В момент проведения совещания лишь на севере Франции действовало уже около десятка русских партизанских отрядов и групп. Для руководства ими на совещании был создан специальный штаб, одна из основных задач которого — активизация русских партизан.
Время для этого было самое благоприятное. После высадки союзников во Франции немцы начали спешно эвакуировать военнопленных в Германию. Побеги из лагерей стали более массовыми. Многие из бежавших, как доложил на совещании Алексей, прячутся где придется, живут без документов. Перед командирами отрядов и групп Комитетом была поставлена задача: отыскивать этих людей и вовлекать в ряды бойцов Сопротивления.

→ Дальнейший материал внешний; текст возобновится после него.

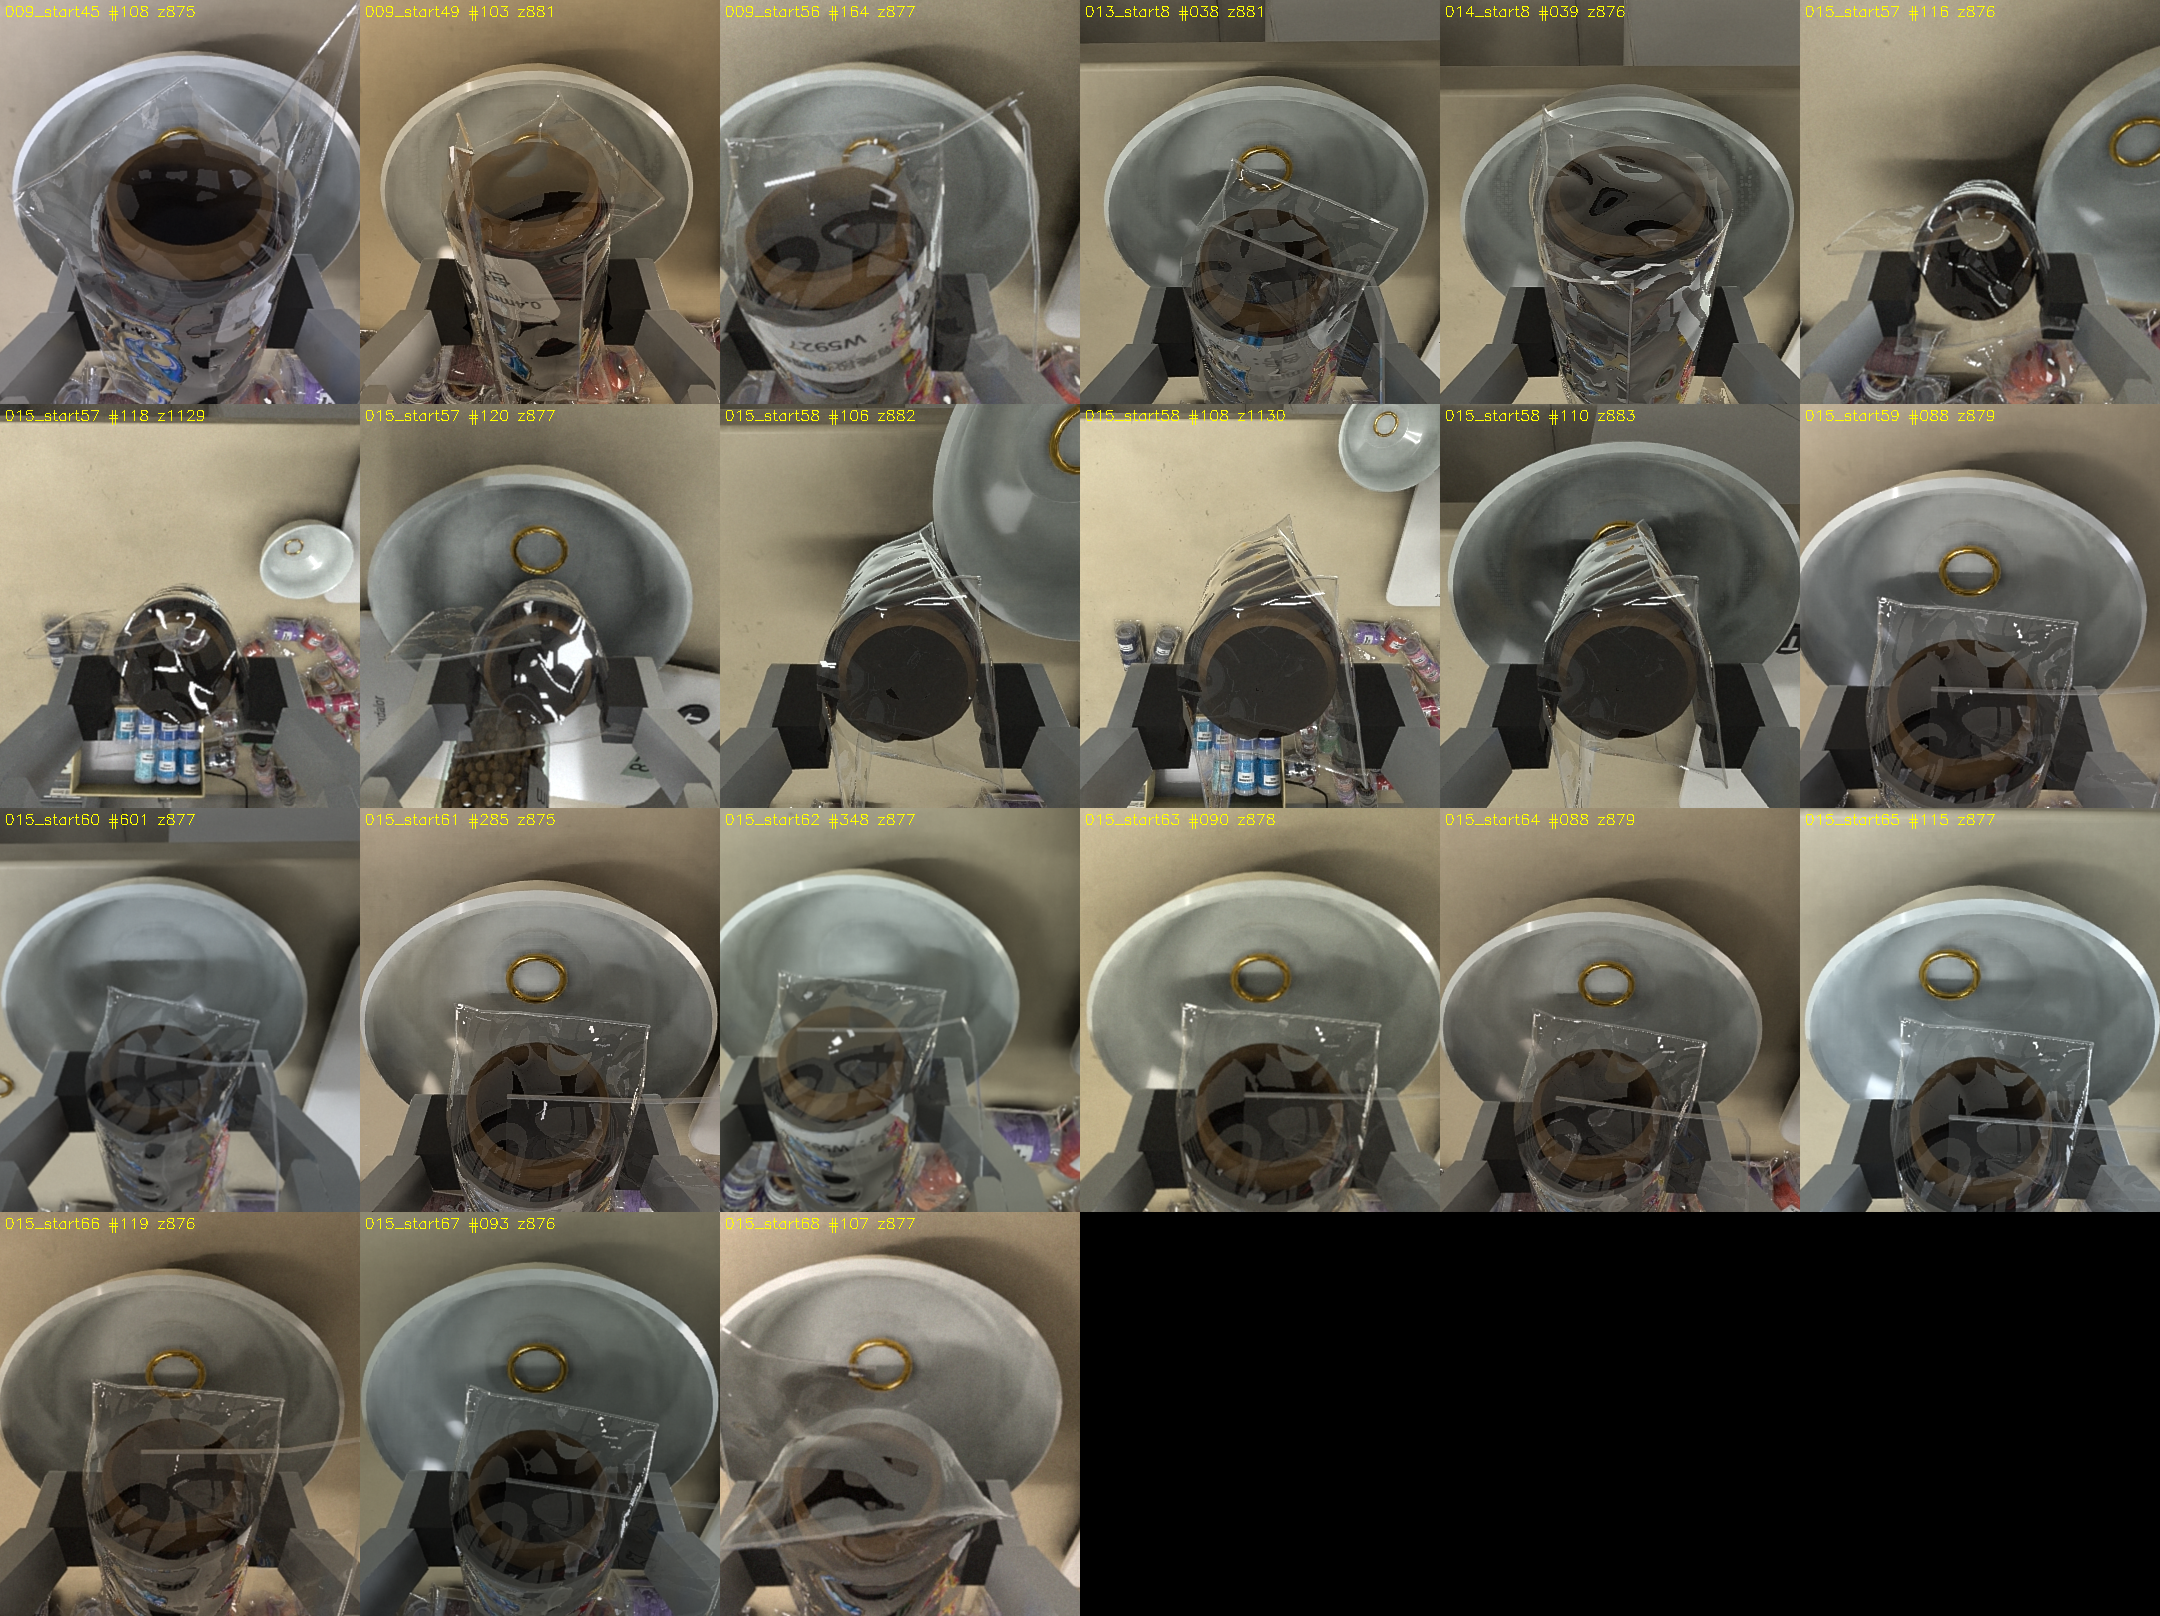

В заключении выступил майор Даниэль.
— Незадолго перед этим Центральный Комитет советских военнопленных обратился в Национальный Совет Сопротивления Франции с официальной просьбой оказания помощи русским партизанам, — сказал он. — Несмотря на огромные трудности, Совет все-таки изыскал возможности для того, чтобы обеспечить их продовольственными карточками и деньгами. К сожалению, оружия не хватает и у французского подполья.
Он рассказал также о политической обстановке во Франции, о росте рядов Сопротивления.
А когда совещание закончилось и его участники по одному начали расходиться, Колесника задержал Павел.
— Слышал рассказ Алексея? — спросил он. — Так вот, во Фревани, это в двадцати километрах к северу от Дуллана, прячется несколько групп советских военнопленных. К сожалению, они не организованы, действуют разобщенно. Надо срочно выехать туда, сформировать из них отряд. Кстати, в Дуллане у тебя есть заместитель?
— Да, лейтенант Петриченко.
— Вот и прекрасно. Завтра-послезавтра Алексей доставит вам тексты присяги, утвержденной Центральным Комитетом. Как только примут ее дулланские партизаны, передавай отряд и отправляйся во Фреван.
На хуторе Колесника ждали две новости: во-первых, в его отсутствие партизаны успешно провели нападение на небольшую немецкую автоколонну и захватили несколько карабинов и автоматов, около трехсот гранат, во-вторых, разведчики встретили двух русских, видимо, летчиков, бежавших из крепости Дуллан.